It appears, however, that Echols v. State, Tex.Cr.App., 370 S.W.2d 892; Richardson v. State, 159 Tex.Cr.R. 595, 266 S.W.2d 129; and McFarlane v. State, 159 Tex.Cr.R. 658, 266 S.W.2d 133, have been decided contrary to appellant’s contention in cases such as the one at bar. See also Boyd v. State, Tex.Cr.App., 419 S.W.2d 843, cert. den. 393 U.S. 863, 89 S.Ct. 144, 21 L.Ed.2d 131; 11A Texas Digest Criminal Law <⅜=>438. We observe that both the State and appellant elicited testimony from the prose-cutrix as to her condition and appearance before and after the alleged offense.

In Burns v. Beto, 5 Cir., 371 F.2d 598, the Court pointed out that the admission of photographs must necessarily rest largely in discretion of the trial judge.
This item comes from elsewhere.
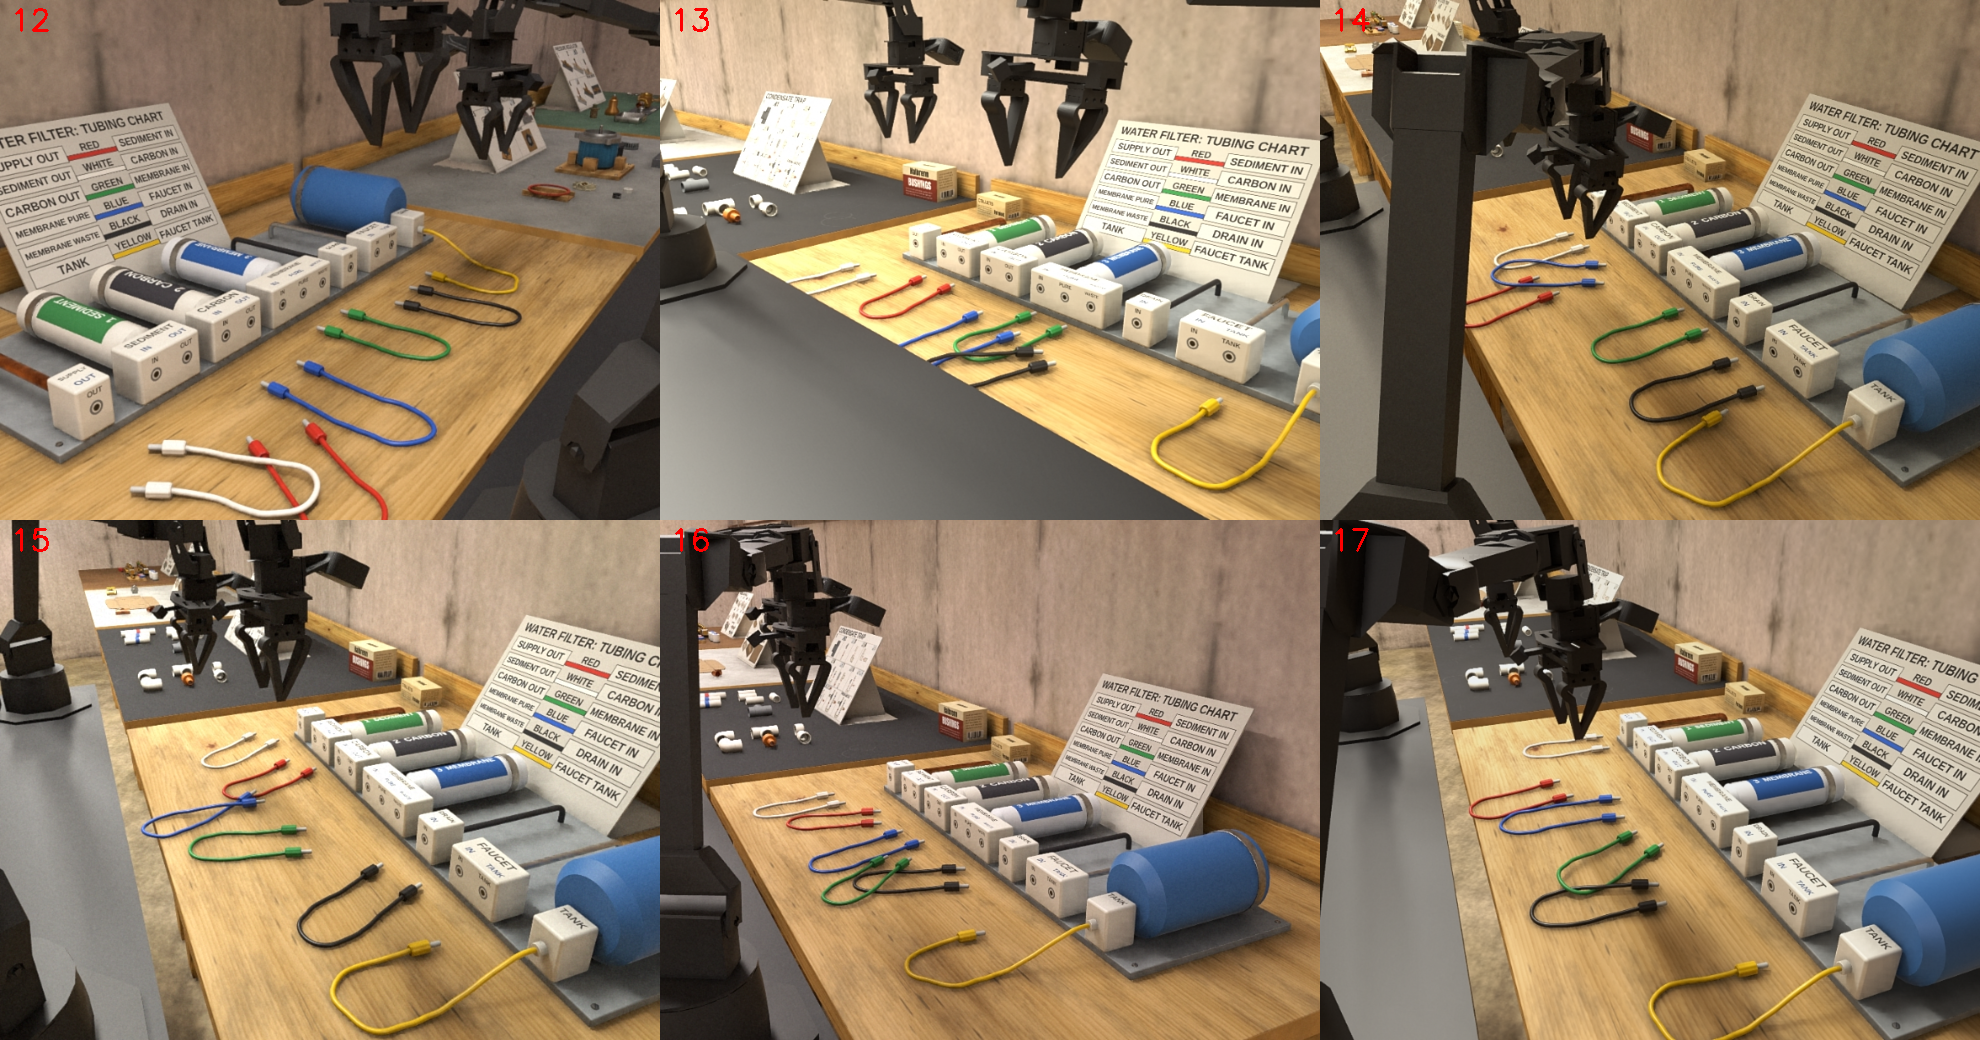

There the Court said: “We hold that, so long as photographs accurately represent what they purport to depict and are logically relevant, their extreme gruesome and prejudicial character cannot make their admission in evidence amount to a denial of due process,”

Still further, we note that the complained of photographs were not brought forward in the record, approved without objection, and we are therefore in no position to review appellant’s contention.

Ground of error #2 is overruled.

In his third ground of error appellant urges the court erred in permitting the prosecutrix to testify as to the forced acts of oral sodomy which took place during the assault.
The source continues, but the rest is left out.